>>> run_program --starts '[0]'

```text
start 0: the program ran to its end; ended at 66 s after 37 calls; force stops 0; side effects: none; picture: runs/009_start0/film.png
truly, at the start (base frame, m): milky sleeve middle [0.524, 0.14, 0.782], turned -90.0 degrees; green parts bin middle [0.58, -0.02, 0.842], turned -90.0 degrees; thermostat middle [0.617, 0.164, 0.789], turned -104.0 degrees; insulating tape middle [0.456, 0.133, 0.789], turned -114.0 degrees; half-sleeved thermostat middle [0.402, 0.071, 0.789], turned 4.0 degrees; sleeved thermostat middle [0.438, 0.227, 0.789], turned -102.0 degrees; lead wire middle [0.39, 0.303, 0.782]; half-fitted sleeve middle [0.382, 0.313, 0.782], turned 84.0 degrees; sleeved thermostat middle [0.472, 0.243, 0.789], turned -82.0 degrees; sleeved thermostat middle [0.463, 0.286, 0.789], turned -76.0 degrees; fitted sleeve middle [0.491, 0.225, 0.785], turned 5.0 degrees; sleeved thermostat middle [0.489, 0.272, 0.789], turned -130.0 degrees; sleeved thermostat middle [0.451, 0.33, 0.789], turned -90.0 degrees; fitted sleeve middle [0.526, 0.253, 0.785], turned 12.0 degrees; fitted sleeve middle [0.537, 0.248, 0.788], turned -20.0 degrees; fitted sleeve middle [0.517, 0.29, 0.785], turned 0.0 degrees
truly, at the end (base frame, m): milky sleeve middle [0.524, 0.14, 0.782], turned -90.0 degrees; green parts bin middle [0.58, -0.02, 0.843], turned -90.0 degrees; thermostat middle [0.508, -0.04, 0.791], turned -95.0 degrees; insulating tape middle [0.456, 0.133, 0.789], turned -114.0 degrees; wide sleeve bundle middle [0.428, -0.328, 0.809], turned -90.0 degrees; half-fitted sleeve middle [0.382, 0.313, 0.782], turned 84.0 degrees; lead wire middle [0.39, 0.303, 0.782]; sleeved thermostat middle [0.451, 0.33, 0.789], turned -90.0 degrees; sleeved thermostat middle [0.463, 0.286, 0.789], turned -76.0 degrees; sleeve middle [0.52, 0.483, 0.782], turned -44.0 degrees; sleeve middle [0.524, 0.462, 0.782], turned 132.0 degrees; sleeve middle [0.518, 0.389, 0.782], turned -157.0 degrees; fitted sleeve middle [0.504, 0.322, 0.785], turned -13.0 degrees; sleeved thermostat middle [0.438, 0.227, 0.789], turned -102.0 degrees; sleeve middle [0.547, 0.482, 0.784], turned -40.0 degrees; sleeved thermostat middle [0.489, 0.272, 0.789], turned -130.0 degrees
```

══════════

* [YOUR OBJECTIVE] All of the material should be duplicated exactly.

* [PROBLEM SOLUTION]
>>> run_program --starts '[0]'

```text
start 0: the program ran to its end; ended at 66 s after 37 calls; force stops 0; side effects: none; picture: runs/009_start0/film.png
truly, at the start (base frame, m): milky sleeve middle [0.524, 0.14, 0.782], turned -90.0 degrees; green parts bin middle [0.58, -0.02, 0.842], turned -90.0 degrees; thermostat middle [0.617, 0.164, 0.789], turned -104.0 degrees; insulating tape middle [0.456, 0.133, 0.789], turned -114.0 degrees; half-sleeved thermostat middle [0.402, 0.071, 0.789], turned 4.0 degrees; sleeved thermostat middle [0.438, 0.227, 0.789], turned -102.0 degrees; lead wire middle [0.39, 0.303, 0.782]; half-fitted sleeve middle [0.382, 0.313, 0.782], turned 84.0 degrees; sleeved thermostat middle [0.472, 0.243, 0.789], turned -82.0 degrees; sleeved thermostat middle [0.463, 0.286, 0.789], turned -76.0 degrees; fitted sleeve middle [0.491, 0.225, 0.785], turned 5.0 degrees; sleeved thermostat middle [0.489, 0.272, 0.789], turned -130.0 degrees; sleeved thermostat middle [0.451, 0.33, 0.789], turned -90.0 degrees; fitted sleeve middle [0.526, 0.253, 0.785], turned 12.0 degrees; fitted sleeve middle [0.537, 0.248, 0.788], turned -20.0 degrees; fitted sleeve middle [0.517, 0.29, 0.785], turned 0.0 degrees
truly, at the end (base frame, m): milky sleeve middle [0.524, 0.14, 0.782], turned -90.0 degrees; green parts bin middle [0.58, -0.02, 0.843], turned -90.0 degrees; thermostat middle [0.508, -0.04, 0.791], turned -95.0 degrees; insulating tape middle [0.456, 0.133, 0.789], turned -114.0 degrees; wide sleeve bundle middle [0.428, -0.328, 0.809], turned -90.0 degrees; half-fitted sleeve middle [0.382, 0.313, 0.782], turned 84.0 degrees; lead wire middle [0.39, 0.303, 0.782]; sleeved thermostat middle [0.451, 0.33, 0.789], turned -90.0 degrees; sleeved thermostat middle [0.463, 0.286, 0.789], turned -76.0 degrees; sleeve middle [0.52, 0.483, 0.782], turned -44.0 degrees; sleeve middle [0.524, 0.462, 0.782], turned 132.0 degrees; sleeve middle [0.518, 0.389, 0.782], turned -157.0 degrees; fitted sleeve middle [0.504, 0.322, 0.785], turned -13.0 degrees; sleeved thermostat middle [0.438, 0.227, 0.789], turned -102.0 degrees; sleeve middle [0.547, 0.482, 0.784], turned -40.0 degrees; sleeved thermostat middle [0.489, 0.272, 0.789], turned -130.0 degrees
```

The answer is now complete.